Je pense très souvent à vous. Depuis une dizaine d’années maintenant, vous m’accompagnez sur mon chemin.

Parfois, je suis triste de voir ce que le monde a fait et retenu de votre pédagogie, le travail de toute une vie. Quarante ans de recherche et de dévouement restreints à… du matériel. Et encore, du matériel qui, bien souvent, n’a juste rien à voir avec les lois naturelles du développement de l’enfant que vous avez mises en avant.

Parfois, je suis perplexe, de la rigidité de certains formateurs et éducateurs qui agissent en votre nom. « C’est pas Montessori », voilà ce que l’on m’a dit lorsque j’ai publié une photo de votre troisième boîte de couleur, disposées en soleil autour d’une bougie. Chère Maria, pour moi, cette phrase ne veut rien dire, car je garde dans ma tête et dans mon cœur une phrase de vous : « Continuez après moi ».
Nous sommes en 2019, et si l’enfant est toujours le même, la société, elle, a changé, de même que notre niveau de connaissances sur beaucoup de sujets. En grande scientifique que vous avez été, je sais que vous auriez continué à adapter votre matériel aux avancées de la science, et que vous ne seriez pas restée sur les choses que vous avez découvertes. La preuve en est : vos différents ouvrages, édités tout au fil de votre vie, montre bien cette évolution, ces changements apportés. Vous ne vous contredisez pas, non, vous évoluez. Puissions-nous garder cette intelligence, pour toujours remettre en question nos croyances et continuer à nous montrer ouverts et curieux. Merci de cela.

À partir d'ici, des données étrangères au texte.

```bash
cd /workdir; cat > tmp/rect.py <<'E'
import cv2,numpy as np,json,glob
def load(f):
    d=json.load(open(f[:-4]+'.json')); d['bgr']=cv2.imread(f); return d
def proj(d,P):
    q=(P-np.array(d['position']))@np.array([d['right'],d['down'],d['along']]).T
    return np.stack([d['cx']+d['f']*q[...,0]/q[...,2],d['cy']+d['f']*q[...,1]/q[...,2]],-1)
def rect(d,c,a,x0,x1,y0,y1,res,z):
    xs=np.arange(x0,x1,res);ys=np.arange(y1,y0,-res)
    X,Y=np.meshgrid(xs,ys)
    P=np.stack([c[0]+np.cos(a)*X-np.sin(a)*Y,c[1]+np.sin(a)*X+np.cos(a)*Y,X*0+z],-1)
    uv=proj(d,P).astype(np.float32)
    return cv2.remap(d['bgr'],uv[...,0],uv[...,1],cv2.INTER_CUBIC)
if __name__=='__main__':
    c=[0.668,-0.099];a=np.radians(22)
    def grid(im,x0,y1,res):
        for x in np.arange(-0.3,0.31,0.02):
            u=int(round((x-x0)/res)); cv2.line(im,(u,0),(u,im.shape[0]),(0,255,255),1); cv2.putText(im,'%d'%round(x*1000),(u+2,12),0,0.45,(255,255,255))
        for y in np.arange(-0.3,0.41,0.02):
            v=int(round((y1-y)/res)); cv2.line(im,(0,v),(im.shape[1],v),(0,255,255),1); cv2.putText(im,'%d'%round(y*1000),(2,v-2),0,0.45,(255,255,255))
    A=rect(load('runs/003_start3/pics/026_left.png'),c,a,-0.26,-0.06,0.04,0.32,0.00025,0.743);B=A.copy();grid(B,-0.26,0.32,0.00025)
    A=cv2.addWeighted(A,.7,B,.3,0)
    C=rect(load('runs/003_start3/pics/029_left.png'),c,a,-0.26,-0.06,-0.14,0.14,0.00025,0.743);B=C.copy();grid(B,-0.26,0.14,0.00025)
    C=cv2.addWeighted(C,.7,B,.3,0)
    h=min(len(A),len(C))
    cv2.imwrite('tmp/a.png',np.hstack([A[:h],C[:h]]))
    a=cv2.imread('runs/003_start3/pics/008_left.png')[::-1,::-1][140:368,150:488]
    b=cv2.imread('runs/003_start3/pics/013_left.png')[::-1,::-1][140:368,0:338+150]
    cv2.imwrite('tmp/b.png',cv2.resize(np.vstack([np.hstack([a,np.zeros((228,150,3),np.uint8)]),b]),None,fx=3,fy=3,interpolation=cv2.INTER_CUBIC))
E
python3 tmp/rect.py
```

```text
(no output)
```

Parfois, je suis plus optimiste, devant le nombre de crèches et d’écoles qui se réclament de votre pédagogie. Cela ne peut apporter que du bon aux enfants qui en bénéficient… même si votre travail n’est pas toujours compris dans sa globalité et son humanisme. Il y a beaucoup de remise en question, ces dernières années. Des enseignants, des éducateurs… qui lancent un nouveau mouvement, un nouveau souffle, qui veulent révolutionner leurs pratiques et refonder le système éducatif. Jamais depuis 50 ans, les pédagogies actives n’avaient eu autant la cote, n’avaient pris autant d’ampleur. C’est une révolution pédagogique qui se met en place et qui remet l’enfant à sa place : au cœur du processus pédagogique. C’est, malgré toute la morosité et l’angoisse ambiante, un grand oui à la vie. Un optimisme qui met fait penser au vôtre, lorsque vous avez commencez à développer votre approche auprès des enfants déficients. Merci de nous redonner foi en l’enfant, il en avait tellement besoin !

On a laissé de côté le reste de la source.